Month: November 2020
Will You Join Me – Home Cooking, a Benefit of Pandemic Coping
“At a scale not seen in over 50 years, America is cooking, a healthy move in the middle of a pandemic.” Hans Taparia/New York Times
The kitchen is my second favorite room in the house. I consider it a place where my creativity and love of delicious food unite to create a combination of ingredients to nourish myself and share great tasting food. Cooking and being in the kitchen gives me comfort and peace in such a strange and difficult time. My mother who created wonderful meals led the way for me, she was my teacher in the process of making food with love. While my mom passed away in 2013 she’s never left my side, whenever I cook she’s right there with me. I cannot imagine a more soul satisfying way to spend days at home then enjoying the process of making delicious, healthy meals that satisfy my intention to eat mindfully.
While there have been many negatives with COVID-19, there are a few benefits, one most prominent is the return to the core of family and cooking and serving real meals at home. Cooking at home isn’t only a means of satisfying our appetites, it is a cultural pillar of socialization that stems from the love of family, friends and the essential human bond of togetherness. This terrible situation has forced people to return to family closeness and better health.
When I was growing up, going out to eat was uncommon, our togetherness and the terrific food were matchless. Did you know that since the inception of the pandemic over 100,000 restaurants have closed, not just independently owned, but many major chains have had to close either some or all of their restaurants? My personal opinion is that eating out has become too common, as ordinary as filling a car with fuel. I see this pandemic as an opportunity for people who treat food as necessary to discover homemade food as a personal link to the care of their body as well as a fun and creative way to enjoy food.
A simple but lovely prayer that I found:
May this food that you provide
and that I prepare
bring nourishment to our bodies
and renewal to our souls.
Amen (Simon Carey Holt)
Cooking at home is a primary element to good health. A few people who have tried to promote the benefits of cooking at home made far less impact then COVID-19. A turn of events that has the potential to improve the overall health of many Americans who had previously relied on take out and restaurants in place of cooking at home. Around 30.3 million people in the US have type 2 diabetes and 84.1 million are prediabetic. making this pandemic a perfect storm to take the time to learn to cook and find ways to improve our health through fresh and healthy ingredients.
“The need to home cook has never been higher, since the coronavirus has been most threatening to people with food-related chronic diseases. About 90 percent of those who become seriously ill due to the virus have an underlying condition — hypertension and diabetes being the most common. New York Times
Above and beyond the nutritional and health benefits is the connection with the ingredients that feed your body. We are evolving away from institutional, commercial food to fresh food. A better environment is created when meals are made and enjoyed at home and mental health benefits are considerable. We pay more attention to what goes in our meals and the way we feel when we eat. For instance, I’ve been slowly reducing the amount of sodium in my food to adding no salt recently. So, I’m ramping up the herbs and spices to make healthier food that is full of flavor and it’s a big success. I consider myself a home chef because I am able to create many meals without the use of a recipe, so I followed the chef standard of adding salt to everything, even sweets so this was a big change for me, but one that is driving a new creative path and a new relationship with the ingredients.
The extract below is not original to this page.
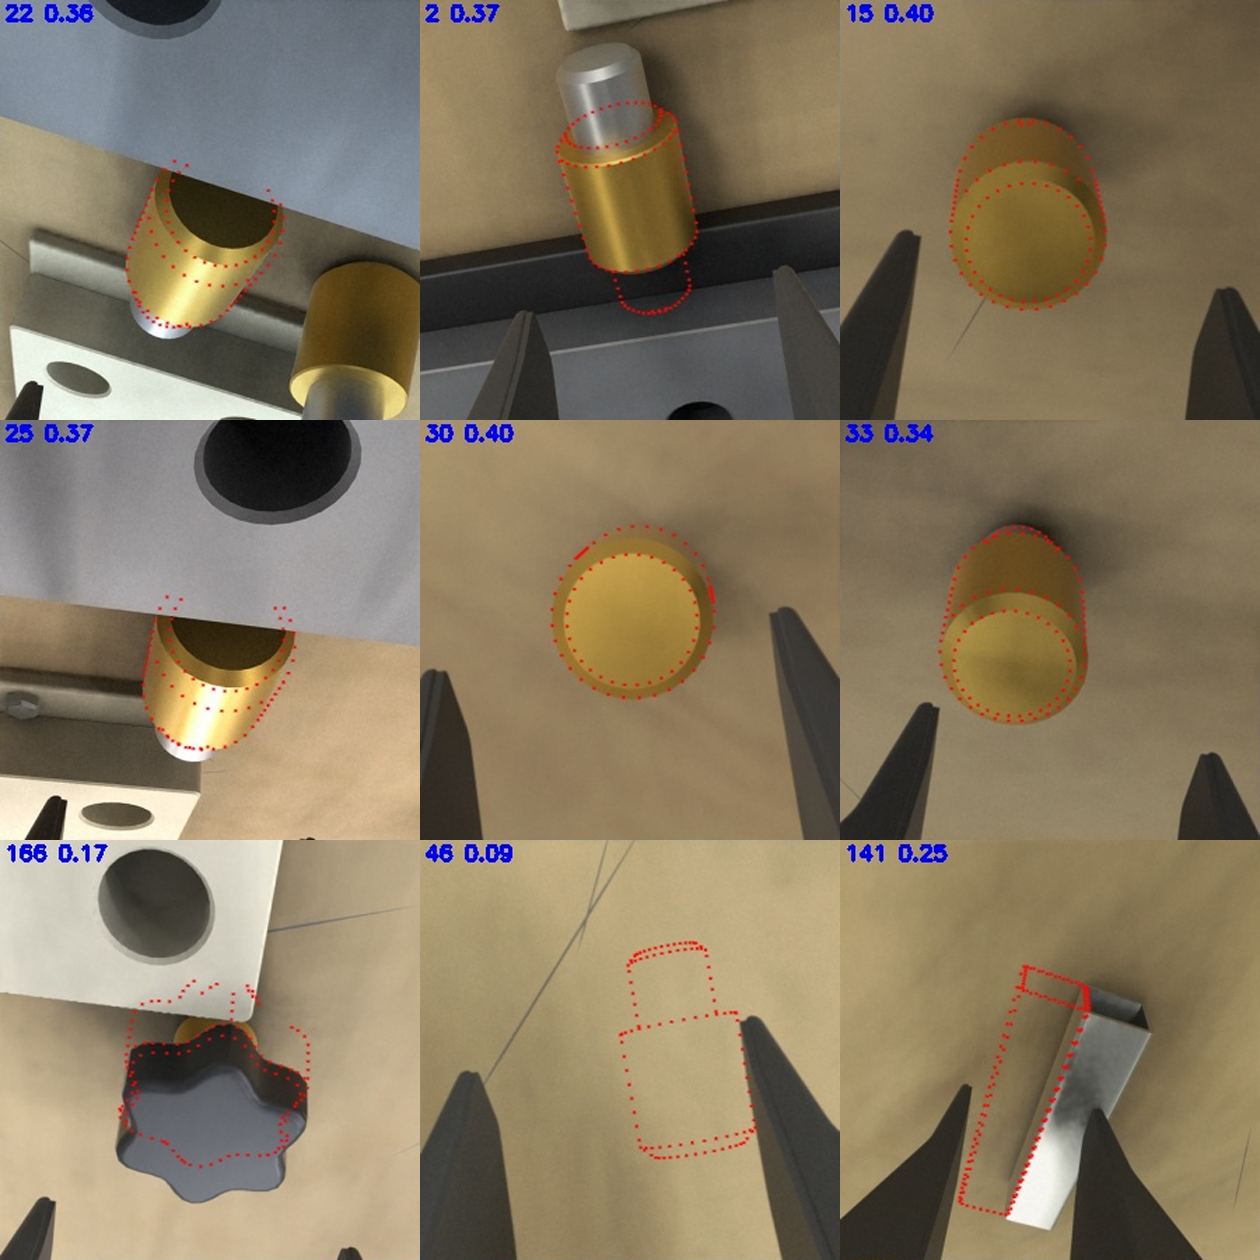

I recently watched a show where a group of people, a historian and archaeologists left the 21st century to immerse themselves in the simple and hard life on a farm in the Victorian era for a year. If you think cooking is a challenge now, just consider the life of someone who cooked using a charcoal fueled stove and oven, preparing food from scratch that they gathered from their garden where animals were butchered that they’d hand raised. That is the true spirit of home cooking embodied in a life lived naturally and self-sufficiently.
The act of cooking should be a spiritual practice that fuels the soul. Create a kitchen that is not only peaceful and beautiful but a sacred space. Here are some methods to connect the kitchen and preparation of food to the earth and all of life.
- Declutter your kitchen, keep it clean
- Keep in mind that this is a space where everyone will participate in the important rituals of treating their body and heart with special care
- Make the meal cooking process an event, whether you’re cooking with someone or you’re on your own
- Turn off and remove any electronic communication devices to increase your consciousness around the food you’re preparing
- Be respectful of the room, of the food that is created and what the room represents, your loving care will be predominate
- Organize the counters and cupboards for beauty and ease of use. What I had duplicates of or didn’t need, I donated. Whatever changes you make do it so you feel inspired such as adding candles, pots of herbs or flowers
- Cook mindfully and with love paying attention to all of the dishes that you’re making. Always keep in mind that your energy effects everything around you including meal preparation
Finally, think about how you show up in the kitchen, just as you do in your relationships with people, be thoughtful and mindful of your relationship with the room and the process of preparing food. Fall into step with nature and the beauty of creating meals whether simple or complex. Enjoy and celebrate the food that you make. Let your imagination soar, with access to millions of recipes on the internet, anything is possible in the kitchen.